Duas doses de xiboquinha, por favor.
Por quê? Bem, eu não quero pensar muito hoje a noite.
Eu quero dançar. Dançar.
E dancei bastante, flutuando na embriaguez.
Prefiro ficar de olhos fechados, bem fechados. Assim é como se eu estivesse – a despeito das eventuais cotoveladas e empurrões – sozinha na pista de dança. Eu danço de olhos fechados.
Eu sorrio de tudo guiada pela mão do álcool. Mesmo sem ver graça nenhuma eu sorrio. Fico dançando com aqueles dentes escancarados, aquela bocarra absurda...
Quando abro os olhos, bem, aí eu sou natural como uma samambaia de plástico... é, eu sinto como se as pessoas dissessem que eu sou uma planta artificial perdida ali.
Agora é a fatia de pizza fria.
Agora é a sonolência do álcool.
Agora é a vontade de ter ficado lá dançando, esquecida de tudo, da vida, de tudo.

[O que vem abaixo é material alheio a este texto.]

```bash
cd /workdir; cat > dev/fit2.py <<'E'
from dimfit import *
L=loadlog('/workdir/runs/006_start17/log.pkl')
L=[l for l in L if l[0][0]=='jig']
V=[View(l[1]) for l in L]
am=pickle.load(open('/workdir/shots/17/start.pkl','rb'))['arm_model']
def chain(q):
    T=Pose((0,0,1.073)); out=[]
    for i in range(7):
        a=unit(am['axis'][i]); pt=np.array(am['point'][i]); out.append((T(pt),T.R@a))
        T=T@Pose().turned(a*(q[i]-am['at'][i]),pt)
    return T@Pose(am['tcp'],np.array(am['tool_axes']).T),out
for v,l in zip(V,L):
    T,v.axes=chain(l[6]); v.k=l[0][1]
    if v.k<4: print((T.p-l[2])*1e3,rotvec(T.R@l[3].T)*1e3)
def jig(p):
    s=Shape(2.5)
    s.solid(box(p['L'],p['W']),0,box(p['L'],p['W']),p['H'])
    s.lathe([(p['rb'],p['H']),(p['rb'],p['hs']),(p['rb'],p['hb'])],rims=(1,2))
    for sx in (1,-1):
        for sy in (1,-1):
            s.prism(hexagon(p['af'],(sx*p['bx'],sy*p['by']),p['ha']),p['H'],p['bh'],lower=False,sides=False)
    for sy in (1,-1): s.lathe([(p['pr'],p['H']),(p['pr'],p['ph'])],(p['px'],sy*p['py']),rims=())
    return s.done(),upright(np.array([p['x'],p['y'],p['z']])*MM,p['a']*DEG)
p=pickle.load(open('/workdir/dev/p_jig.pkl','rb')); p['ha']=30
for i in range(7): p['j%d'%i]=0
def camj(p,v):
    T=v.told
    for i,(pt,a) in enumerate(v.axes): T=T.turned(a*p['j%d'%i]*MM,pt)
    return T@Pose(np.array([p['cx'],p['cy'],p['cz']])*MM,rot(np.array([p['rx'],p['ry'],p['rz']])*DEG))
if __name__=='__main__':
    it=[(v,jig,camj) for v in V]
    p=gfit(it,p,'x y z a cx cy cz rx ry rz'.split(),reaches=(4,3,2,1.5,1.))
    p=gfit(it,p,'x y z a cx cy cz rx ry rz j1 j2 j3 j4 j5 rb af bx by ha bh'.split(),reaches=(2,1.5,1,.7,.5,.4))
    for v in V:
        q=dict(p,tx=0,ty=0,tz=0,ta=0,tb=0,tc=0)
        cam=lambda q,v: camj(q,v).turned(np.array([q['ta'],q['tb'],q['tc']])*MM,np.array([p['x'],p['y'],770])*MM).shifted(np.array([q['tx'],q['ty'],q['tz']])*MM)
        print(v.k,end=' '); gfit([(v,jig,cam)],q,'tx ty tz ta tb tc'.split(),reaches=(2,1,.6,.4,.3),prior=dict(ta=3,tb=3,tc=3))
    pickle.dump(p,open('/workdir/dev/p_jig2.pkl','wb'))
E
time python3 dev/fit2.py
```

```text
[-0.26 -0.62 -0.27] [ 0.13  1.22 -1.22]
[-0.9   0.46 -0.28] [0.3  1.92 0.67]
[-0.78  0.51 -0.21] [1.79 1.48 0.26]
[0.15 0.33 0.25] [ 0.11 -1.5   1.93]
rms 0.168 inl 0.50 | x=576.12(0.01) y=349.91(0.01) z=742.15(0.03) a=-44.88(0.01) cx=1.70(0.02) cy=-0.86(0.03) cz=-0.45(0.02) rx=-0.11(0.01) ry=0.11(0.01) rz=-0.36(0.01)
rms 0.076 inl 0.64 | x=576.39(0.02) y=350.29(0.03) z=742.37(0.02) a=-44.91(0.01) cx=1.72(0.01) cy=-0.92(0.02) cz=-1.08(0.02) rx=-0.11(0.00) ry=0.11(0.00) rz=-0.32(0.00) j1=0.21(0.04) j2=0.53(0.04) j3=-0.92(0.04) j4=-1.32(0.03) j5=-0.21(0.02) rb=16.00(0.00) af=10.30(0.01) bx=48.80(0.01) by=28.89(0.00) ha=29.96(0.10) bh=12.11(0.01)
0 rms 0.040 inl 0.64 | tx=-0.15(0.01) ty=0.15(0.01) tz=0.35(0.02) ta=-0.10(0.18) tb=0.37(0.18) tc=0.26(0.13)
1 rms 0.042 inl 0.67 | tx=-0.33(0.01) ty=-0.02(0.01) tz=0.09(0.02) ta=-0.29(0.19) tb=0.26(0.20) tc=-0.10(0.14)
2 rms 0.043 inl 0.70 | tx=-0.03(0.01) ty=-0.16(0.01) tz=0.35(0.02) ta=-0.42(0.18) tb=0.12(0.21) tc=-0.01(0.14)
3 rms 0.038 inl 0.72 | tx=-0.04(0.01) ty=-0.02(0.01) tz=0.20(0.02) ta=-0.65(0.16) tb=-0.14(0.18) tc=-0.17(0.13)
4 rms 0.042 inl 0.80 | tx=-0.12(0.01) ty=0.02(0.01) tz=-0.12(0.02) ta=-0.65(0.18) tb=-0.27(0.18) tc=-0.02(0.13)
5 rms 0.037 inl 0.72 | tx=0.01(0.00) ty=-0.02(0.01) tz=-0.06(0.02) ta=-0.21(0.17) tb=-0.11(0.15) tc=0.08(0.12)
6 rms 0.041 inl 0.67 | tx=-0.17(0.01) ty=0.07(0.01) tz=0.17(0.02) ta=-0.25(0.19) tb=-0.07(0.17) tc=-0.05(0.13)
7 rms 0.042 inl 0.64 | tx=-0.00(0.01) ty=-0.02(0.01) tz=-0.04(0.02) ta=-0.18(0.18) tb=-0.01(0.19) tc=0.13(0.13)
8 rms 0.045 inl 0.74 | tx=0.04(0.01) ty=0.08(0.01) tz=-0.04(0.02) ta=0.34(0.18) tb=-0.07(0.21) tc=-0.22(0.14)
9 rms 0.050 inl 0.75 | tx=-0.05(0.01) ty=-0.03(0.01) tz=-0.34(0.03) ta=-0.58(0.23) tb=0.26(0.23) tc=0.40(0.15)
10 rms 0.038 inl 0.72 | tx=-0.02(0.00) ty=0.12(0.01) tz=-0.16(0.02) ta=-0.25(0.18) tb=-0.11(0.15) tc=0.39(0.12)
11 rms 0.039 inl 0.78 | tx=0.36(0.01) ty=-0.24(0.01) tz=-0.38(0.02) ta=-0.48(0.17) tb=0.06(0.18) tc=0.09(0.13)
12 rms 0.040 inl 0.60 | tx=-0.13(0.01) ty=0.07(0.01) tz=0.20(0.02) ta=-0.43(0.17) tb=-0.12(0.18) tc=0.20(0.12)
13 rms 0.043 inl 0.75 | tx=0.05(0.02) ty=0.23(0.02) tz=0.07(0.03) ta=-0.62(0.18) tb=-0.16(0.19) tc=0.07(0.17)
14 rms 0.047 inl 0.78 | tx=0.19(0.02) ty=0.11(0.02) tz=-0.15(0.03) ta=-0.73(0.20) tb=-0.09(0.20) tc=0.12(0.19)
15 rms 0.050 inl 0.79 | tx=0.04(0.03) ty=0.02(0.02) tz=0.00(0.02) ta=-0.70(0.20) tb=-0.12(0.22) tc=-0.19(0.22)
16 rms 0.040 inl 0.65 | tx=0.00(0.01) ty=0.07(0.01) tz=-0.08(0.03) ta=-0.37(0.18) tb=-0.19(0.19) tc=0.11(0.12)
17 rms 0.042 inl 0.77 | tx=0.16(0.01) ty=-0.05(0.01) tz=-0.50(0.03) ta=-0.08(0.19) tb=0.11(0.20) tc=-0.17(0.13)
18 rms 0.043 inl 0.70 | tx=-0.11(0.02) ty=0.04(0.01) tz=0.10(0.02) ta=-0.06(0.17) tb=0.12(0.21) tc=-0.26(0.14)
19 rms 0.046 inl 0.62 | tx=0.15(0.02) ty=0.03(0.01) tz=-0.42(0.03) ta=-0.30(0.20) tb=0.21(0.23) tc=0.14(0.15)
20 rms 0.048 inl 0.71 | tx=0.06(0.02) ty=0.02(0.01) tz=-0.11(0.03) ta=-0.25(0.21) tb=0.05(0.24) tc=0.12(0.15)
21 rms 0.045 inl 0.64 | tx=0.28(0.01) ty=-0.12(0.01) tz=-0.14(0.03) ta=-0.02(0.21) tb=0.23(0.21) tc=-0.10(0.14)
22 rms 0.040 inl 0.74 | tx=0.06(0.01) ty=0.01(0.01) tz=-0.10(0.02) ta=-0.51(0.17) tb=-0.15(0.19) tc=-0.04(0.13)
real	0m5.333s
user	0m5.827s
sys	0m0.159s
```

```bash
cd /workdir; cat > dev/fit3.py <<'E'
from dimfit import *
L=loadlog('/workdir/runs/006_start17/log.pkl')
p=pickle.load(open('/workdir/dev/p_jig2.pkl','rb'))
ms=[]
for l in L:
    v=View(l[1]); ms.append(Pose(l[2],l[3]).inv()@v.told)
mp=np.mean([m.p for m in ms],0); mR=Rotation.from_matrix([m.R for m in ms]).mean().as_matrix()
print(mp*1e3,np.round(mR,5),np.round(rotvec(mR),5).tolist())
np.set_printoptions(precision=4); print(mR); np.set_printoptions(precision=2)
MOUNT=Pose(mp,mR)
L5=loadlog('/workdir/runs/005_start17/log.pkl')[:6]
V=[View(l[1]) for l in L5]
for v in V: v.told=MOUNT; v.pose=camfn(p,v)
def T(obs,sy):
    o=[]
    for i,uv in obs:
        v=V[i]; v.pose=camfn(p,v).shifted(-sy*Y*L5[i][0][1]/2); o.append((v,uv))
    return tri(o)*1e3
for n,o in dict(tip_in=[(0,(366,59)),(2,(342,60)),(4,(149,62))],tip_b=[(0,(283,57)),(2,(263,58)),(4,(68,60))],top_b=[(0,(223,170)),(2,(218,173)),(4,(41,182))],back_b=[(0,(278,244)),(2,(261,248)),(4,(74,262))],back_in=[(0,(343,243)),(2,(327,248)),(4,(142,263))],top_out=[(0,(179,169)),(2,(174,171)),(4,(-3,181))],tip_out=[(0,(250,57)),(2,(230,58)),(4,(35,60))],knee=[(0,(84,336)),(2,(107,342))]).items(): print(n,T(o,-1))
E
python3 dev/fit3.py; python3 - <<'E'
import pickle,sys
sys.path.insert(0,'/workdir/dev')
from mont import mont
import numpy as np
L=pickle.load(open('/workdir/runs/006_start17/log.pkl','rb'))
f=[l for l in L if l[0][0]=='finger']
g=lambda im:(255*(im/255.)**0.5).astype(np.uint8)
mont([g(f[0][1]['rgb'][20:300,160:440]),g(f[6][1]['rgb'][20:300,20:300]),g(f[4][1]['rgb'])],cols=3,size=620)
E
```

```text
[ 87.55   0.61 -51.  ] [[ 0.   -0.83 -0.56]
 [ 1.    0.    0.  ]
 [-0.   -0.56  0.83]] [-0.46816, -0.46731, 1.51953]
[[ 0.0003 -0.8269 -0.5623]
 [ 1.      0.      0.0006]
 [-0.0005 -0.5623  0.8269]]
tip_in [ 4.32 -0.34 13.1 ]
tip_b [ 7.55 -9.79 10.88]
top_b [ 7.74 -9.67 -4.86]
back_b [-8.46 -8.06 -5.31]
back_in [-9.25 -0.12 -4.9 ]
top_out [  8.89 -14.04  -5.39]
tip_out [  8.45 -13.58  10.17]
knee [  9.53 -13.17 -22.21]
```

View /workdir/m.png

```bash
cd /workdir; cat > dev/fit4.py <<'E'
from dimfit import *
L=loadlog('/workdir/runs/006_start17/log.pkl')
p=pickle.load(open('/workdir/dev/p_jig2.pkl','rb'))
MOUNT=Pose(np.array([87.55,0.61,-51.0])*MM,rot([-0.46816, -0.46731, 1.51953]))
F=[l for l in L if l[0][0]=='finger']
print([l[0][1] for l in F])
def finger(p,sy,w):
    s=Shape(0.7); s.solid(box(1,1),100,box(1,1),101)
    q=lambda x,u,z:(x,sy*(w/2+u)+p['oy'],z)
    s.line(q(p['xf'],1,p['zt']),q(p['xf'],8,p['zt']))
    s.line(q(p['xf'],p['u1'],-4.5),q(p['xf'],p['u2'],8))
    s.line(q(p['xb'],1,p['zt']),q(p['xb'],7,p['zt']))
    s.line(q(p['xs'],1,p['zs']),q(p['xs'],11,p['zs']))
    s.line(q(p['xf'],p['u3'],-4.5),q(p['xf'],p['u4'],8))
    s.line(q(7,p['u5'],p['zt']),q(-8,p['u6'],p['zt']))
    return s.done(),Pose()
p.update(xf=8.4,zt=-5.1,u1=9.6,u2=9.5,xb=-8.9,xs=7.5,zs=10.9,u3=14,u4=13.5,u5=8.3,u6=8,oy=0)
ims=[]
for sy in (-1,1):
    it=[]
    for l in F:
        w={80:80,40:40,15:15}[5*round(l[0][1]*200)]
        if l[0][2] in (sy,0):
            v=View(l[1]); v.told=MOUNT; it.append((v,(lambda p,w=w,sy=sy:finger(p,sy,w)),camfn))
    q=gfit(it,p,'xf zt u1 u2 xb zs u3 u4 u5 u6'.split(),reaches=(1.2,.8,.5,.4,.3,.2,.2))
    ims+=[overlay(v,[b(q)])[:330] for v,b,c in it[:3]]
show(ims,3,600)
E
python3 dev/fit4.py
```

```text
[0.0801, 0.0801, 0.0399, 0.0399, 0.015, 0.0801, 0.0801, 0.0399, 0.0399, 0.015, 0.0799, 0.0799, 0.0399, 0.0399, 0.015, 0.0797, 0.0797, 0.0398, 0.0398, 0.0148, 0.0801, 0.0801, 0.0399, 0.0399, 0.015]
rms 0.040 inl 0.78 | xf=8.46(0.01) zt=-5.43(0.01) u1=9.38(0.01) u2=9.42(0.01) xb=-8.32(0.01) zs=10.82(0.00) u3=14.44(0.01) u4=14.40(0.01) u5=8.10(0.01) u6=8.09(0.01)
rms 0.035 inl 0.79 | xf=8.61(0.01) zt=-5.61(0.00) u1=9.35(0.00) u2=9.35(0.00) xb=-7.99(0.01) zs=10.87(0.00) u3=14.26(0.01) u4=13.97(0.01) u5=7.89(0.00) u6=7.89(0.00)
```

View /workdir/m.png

Tive um momento de estranhamento tão intenso que me deixou as pernas sem saber o que fazer... Como pode alguém parecer tão outro assim tão de repente?!
Ele simplesmente já não é mais meu. Não é...
E eu sou isso daqui mesmo, sem nem ter mais. Esse lapso no tempo e no espaço, essa carcaça, essas olheiras, esse medo do escuro. E a musiqueta do Caetano pulsando nos meus ouvidos moucos... "quase fui feliz um dia, não tinha nem fundamento..."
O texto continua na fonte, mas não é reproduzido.